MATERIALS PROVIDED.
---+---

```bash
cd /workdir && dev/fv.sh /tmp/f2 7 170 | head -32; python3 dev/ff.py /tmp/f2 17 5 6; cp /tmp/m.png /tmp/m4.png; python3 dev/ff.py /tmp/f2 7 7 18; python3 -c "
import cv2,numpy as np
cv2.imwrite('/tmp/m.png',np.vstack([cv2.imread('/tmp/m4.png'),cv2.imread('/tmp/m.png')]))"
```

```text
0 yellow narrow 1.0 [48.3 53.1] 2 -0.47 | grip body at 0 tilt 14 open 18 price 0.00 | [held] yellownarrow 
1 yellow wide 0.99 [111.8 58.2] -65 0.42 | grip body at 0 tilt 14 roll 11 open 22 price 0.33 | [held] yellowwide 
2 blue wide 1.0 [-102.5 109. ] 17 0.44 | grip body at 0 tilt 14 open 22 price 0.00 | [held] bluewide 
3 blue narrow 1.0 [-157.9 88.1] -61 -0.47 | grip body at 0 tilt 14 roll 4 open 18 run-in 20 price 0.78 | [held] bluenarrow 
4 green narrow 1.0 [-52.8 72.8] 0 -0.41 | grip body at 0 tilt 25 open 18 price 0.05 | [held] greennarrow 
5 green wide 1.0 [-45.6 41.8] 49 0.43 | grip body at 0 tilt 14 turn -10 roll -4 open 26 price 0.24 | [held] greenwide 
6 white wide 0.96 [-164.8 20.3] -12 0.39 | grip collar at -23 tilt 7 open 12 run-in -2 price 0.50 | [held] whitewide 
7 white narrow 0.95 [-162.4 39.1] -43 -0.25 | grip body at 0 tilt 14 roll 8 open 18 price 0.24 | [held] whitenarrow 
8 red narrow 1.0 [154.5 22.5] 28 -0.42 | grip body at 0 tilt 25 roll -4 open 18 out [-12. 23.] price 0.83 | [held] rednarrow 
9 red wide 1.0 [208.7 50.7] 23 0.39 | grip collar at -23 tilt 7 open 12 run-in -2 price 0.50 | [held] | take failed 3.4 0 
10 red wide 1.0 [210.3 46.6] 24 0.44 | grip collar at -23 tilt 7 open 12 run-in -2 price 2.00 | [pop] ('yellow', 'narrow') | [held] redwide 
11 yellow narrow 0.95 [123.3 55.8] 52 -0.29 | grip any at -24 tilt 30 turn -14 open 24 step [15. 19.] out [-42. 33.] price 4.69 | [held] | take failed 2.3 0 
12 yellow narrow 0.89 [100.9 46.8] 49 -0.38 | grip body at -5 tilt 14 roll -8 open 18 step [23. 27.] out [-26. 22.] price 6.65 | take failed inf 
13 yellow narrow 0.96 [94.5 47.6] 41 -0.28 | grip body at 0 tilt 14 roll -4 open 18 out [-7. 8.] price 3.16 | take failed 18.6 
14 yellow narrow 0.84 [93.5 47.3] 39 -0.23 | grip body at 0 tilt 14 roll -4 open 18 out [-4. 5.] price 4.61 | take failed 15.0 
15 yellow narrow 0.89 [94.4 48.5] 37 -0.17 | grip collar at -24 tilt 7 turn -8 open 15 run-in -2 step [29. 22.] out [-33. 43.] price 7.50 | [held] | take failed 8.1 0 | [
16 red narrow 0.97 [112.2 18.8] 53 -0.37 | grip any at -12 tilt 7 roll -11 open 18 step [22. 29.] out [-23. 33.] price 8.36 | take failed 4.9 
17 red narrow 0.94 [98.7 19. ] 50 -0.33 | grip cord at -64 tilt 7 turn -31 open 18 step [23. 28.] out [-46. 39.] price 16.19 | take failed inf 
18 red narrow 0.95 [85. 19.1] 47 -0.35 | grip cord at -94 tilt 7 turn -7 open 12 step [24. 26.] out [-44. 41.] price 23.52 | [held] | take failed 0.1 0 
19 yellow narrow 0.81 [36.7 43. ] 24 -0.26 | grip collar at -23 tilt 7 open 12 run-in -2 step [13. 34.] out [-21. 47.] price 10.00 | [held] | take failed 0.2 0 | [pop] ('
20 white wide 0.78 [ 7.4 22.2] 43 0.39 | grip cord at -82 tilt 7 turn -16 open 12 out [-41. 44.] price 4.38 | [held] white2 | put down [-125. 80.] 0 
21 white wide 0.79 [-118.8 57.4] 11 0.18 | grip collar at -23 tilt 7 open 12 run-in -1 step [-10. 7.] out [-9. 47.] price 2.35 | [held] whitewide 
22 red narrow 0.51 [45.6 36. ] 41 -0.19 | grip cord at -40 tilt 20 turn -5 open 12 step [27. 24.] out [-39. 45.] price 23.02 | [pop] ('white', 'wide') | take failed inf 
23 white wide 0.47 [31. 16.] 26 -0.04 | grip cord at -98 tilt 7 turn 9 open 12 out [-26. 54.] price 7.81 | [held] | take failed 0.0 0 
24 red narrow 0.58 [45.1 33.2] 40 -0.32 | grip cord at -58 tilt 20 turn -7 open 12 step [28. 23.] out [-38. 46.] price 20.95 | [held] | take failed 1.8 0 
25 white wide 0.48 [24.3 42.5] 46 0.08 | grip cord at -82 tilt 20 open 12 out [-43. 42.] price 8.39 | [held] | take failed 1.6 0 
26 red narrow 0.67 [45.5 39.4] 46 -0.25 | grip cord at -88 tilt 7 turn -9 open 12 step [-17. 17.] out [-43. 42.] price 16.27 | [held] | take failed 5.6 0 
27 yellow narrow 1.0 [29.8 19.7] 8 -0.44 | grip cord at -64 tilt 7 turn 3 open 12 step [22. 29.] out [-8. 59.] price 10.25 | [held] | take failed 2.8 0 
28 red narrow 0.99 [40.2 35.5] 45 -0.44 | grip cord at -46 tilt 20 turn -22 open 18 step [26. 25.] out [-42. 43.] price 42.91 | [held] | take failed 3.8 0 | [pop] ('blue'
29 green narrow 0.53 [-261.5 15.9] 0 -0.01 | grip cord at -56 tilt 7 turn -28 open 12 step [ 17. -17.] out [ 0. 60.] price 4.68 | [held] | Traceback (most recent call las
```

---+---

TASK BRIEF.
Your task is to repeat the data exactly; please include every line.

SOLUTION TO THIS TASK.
```bash
cd /workdir && dev/fv.sh /tmp/f2 7 170 | head -32; python3 dev/ff.py /tmp/f2 17 5 6; cp /tmp/m.png /tmp/m4.png; python3 dev/ff.py /tmp/f2 7 7 18; python3 -c "
import cv2,numpy as np
cv2.imwrite('/tmp/m.png',np.vstack([cv2.imread('/tmp/m4.png'),cv2.imread('/tmp/m.png')]))"
```

```text
0 yellow narrow 1.0 [48.3 53.1] 2 -0.47 | grip body at 0 tilt 14 open 18 price 0.00 | [held] yellownarrow 
1 yellow wide 0.99 [111.8 58.2] -65 0.42 | grip body at 0 tilt 14 roll 11 open 22 price 0.33 | [held] yellowwide 
2 blue wide 1.0 [-102.5 109. ] 17 0.44 | grip body at 0 tilt 14 open 22 price 0.00 | [held] bluewide 
3 blue narrow 1.0 [-157.9 88.1] -61 -0.47 | grip body at 0 tilt 14 roll 4 open 18 run-in 20 price 0.78 | [held] bluenarrow 
4 green narrow 1.0 [-52.8 72.8] 0 -0.41 | grip body at 0 tilt 25 open 18 price 0.05 | [held] greennarrow 
5 green wide 1.0 [-45.6 41.8] 49 0.43 | grip body at 0 tilt 14 turn -10 roll -4 open 26 price 0.24 | [held] greenwide 
6 white wide 0.96 [-164.8 20.3] -12 0.39 | grip collar at -23 tilt 7 open 12 run-in -2 price 0.50 | [held] whitewide 
7 white narrow 0.95 [-162.4 39.1] -43 -0.25 | grip body at 0 tilt 14 roll 8 open 18 price 0.24 | [held] whitenarrow 
8 red narrow 1.0 [154.5 22.5] 28 -0.42 | grip body at 0 tilt 25 roll -4 open 18 out [-12. 23.] price 0.83 | [held] rednarrow 
9 red wide 1.0 [208.7 50.7] 23 0.39 | grip collar at -23 tilt 7 open 12 run-in -2 price 0.50 | [held] | take failed 3.4 0 
10 red wide 1.0 [210.3 46.6] 24 0.44 | grip collar at -23 tilt 7 open 12 run-in -2 price 2.00 | [pop] ('yellow', 'narrow') | [held] redwide 
11 yellow narrow 0.95 [123.3 55.8] 52 -0.29 | grip any at -24 tilt 30 turn -14 open 24 step [15. 19.] out [-42. 33.] price 4.69 | [held] | take failed 2.3 0 
12 yellow narrow 0.89 [100.9 46.8] 49 -0.38 | grip body at -5 tilt 14 roll -8 open 18 step [23. 27.] out [-26. 22.] price 6.65 | take failed inf 
13 yellow narrow 0.96 [94.5 47.6] 41 -0.28 | grip body at 0 tilt 14 roll -4 open 18 out [-7. 8.] price 3.16 | take failed 18.6 
14 yellow narrow 0.84 [93.5 47.3] 39 -0.23 | grip body at 0 tilt 14 roll -4 open 18 out [-4. 5.] price 4.61 | take failed 15.0 
15 yellow narrow 0.89 [94.4 48.5] 37 -0.17 | grip collar at -24 tilt 7 turn -8 open 15 run-in -2 step [29. 22.] out [-33. 43.] price 7.50 | [held] | take failed 8.1 0 | [
16 red narrow 0.97 [112.2 18.8] 53 -0.37 | grip any at -12 tilt 7 roll -11 open 18 step [22. 29.] out [-23. 33.] price 8.36 | take failed 4.9 
17 red narrow 0.94 [98.7 19. ] 50 -0.33 | grip cord at -64 tilt 7 turn -31 open 18 step [23. 28.] out [-46. 39.] price 16.19 | take failed inf 
18 red narrow 0.95 [85. 19.1] 47 -0.35 | grip cord at -94 tilt 7 turn -7 open 12 step [24. 26.] out [-44. 41.] price 23.52 | [held] | take failed 0.1 0 
19 yellow narrow 0.81 [36.7 43. ] 24 -0.26 | grip collar at -23 tilt 7 open 12 run-in -2 step [13. 34.] out [-21. 47.] price 10.00 | [held] | take failed 0.2 0 | [pop] ('
20 white wide 0.78 [ 7.4 22.2] 43 0.39 | grip cord at -82 tilt 7 turn -16 open 12 out [-41. 44.] price 4.38 | [held] white2 | put down [-125. 80.] 0 
21 white wide 0.79 [-118.8 57.4] 11 0.18 | grip collar at -23 tilt 7 open 12 run-in -1 step [-10. 7.] out [-9. 47.] price 2.35 | [held] whitewide 
22 red narrow 0.51 [45.6 36. ] 41 -0.19 | grip cord at -40 tilt 20 turn -5 open 12 step [27. 24.] out [-39. 45.] price 23.02 | [pop] ('white', 'wide') | take failed inf 
23 white wide 0.47 [31. 16.] 26 -0.04 | grip cord at -98 tilt 7 turn 9 open 12 out [-26. 54.] price 7.81 | [held] | take failed 0.0 0 
24 red narrow 0.58 [45.1 33.2] 40 -0.32 | grip cord at -58 tilt 20 turn -7 open 12 step [28. 23.] out [-38. 46.] price 20.95 | [held] | take failed 1.8 0 
25 white wide 0.48 [24.3 42.5] 46 0.08 | grip cord at -82 tilt 20 open 12 out [-43. 42.] price 8.39 | [held] | take failed 1.6 0 
26 red narrow 0.67 [45.5 39.4] 46 -0.25 | grip cord at -88 tilt 7 turn -9 open 12 step [-17. 17.] out [-43. 42.] price 16.27 | [held] | take failed 5.6 0 
27 yellow narrow 1.0 [29.8 19.7] 8 -0.44 | grip cord at -64 tilt 7 turn 3 open 12 step [22. 29.] out [-8. 59.] price 10.25 | [held] | take failed 2.8 0 
28 red narrow 0.99 [40.2 35.5] 45 -0.44 | grip cord at -46 tilt 20 turn -22 open 18 step [26. 25.] out [-42. 43.] price 42.91 | [held] | take failed 3.8 0 | [pop] ('blue'
29 green narrow 0.53 [-261.5 15.9] 0 -0.01 | grip cord at -56 tilt 7 turn -28 open 12 step [ 17. -17.] out [ 0. 60.] price 4.68 | [held] | Traceback (most recent call las
```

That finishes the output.